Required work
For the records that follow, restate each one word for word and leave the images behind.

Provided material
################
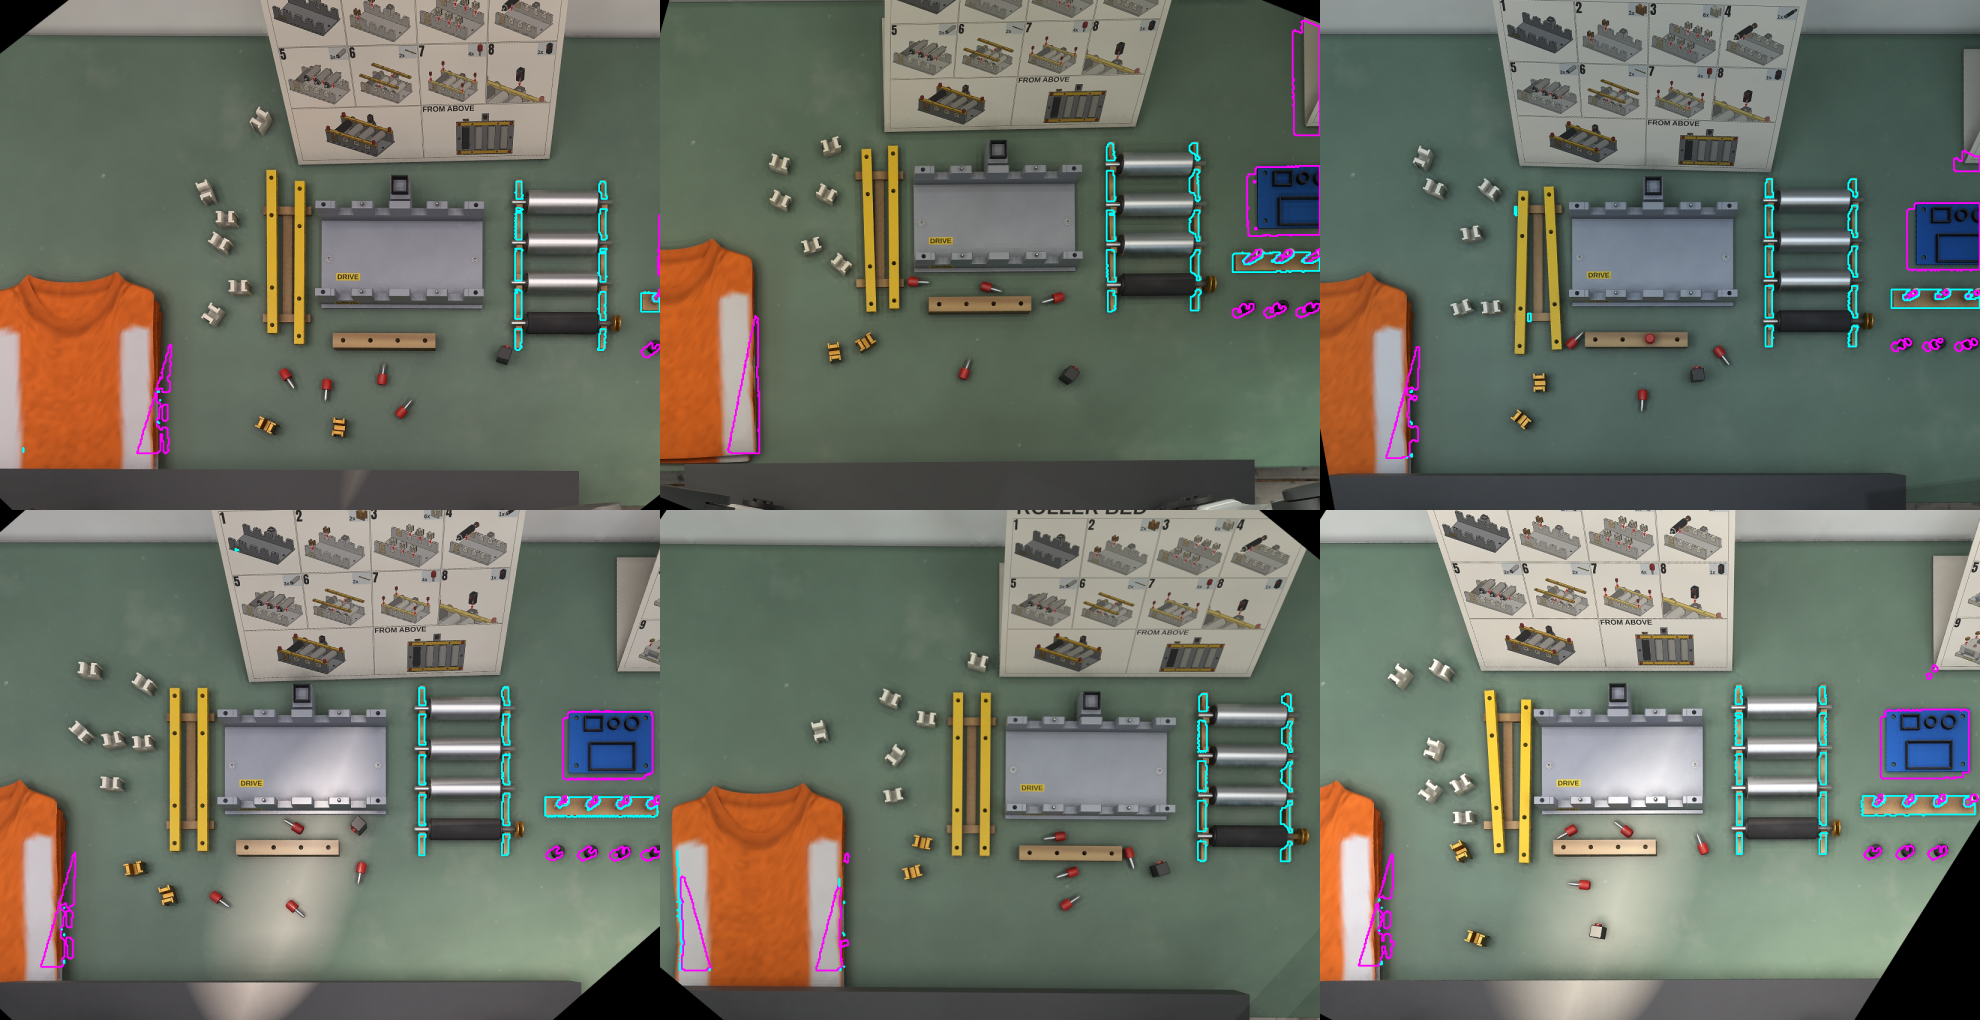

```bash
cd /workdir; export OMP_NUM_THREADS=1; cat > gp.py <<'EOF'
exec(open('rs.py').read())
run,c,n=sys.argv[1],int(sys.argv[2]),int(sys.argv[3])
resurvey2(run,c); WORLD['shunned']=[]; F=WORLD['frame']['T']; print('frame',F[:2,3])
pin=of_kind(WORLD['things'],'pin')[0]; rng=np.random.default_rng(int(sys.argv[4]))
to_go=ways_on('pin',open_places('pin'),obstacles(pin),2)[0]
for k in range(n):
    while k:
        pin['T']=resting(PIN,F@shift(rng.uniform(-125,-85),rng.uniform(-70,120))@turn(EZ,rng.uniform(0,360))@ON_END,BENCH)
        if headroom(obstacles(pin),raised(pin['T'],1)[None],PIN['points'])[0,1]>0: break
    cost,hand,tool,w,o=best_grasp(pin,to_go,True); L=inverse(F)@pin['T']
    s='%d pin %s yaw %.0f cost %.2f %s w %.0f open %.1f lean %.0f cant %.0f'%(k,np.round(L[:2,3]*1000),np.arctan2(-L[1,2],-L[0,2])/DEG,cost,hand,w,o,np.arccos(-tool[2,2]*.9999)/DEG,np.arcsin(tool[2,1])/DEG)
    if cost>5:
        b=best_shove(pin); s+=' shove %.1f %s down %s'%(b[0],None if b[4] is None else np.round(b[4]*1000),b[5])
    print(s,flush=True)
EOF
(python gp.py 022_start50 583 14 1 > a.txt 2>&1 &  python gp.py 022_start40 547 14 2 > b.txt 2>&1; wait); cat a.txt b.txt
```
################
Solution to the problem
```bash
cd /workdir; export OMP_NUM_THREADS=1; cat > gp.py <<'EOF'
exec(open('rs.py').read())
run,c,n=sys.argv[1],int(sys.argv[2]),int(sys.argv[3])
resurvey2(run,c); WORLD['shunned']=[]; F=WORLD['frame']['T']; print('frame',F[:2,3])
pin=of_kind(WORLD['things'],'pin')[0]; rng=np.random.default_rng(int(sys.argv[4]))
to_go=ways_on('pin',open_places('pin'),obstacles(pin),2)[0]
for k in range(n):
    while k:
        pin['T']=resting(PIN,F@shift(rng.uniform(-125,-85),rng.uniform(-70,120))@turn(EZ,rng.uniform(0,360))@ON_END,BENCH)
        if headroom(obstacles(pin),raised(pin['T'],1)[None],PIN['points'])[0,1]>0: break
    cost,hand,tool,w,o=best_grasp(pin,to_go,True); L=inverse(F)@pin['T']
    s='%d pin %s yaw %.0f cost %.2f %s w %.0f open %.1f lean %.0f cant %.0f'%(k,np.round(L[:2,3]*1000),np.arctan2(-L[1,2],-L[0,2])/DEG,cost,hand,w,o,np.arccos(-tool[2,2]*.9999)/DEG,np.arcsin(tool[2,1])/DEG)
    if cost>5:
        b=best_shove(pin); s+=' shove %.1f %s down %s'%(b[0],None if b[4] is None else np.round(b[4]*1000),b[5])
    print(s,flush=True)
EOF
(python gp.py 022_start50 583 14 1 > a.txt 2>&1 &  python gp.py 022_start40 547 14 2 > b.txt 2>&1; wait); cat a.txt b.txt
```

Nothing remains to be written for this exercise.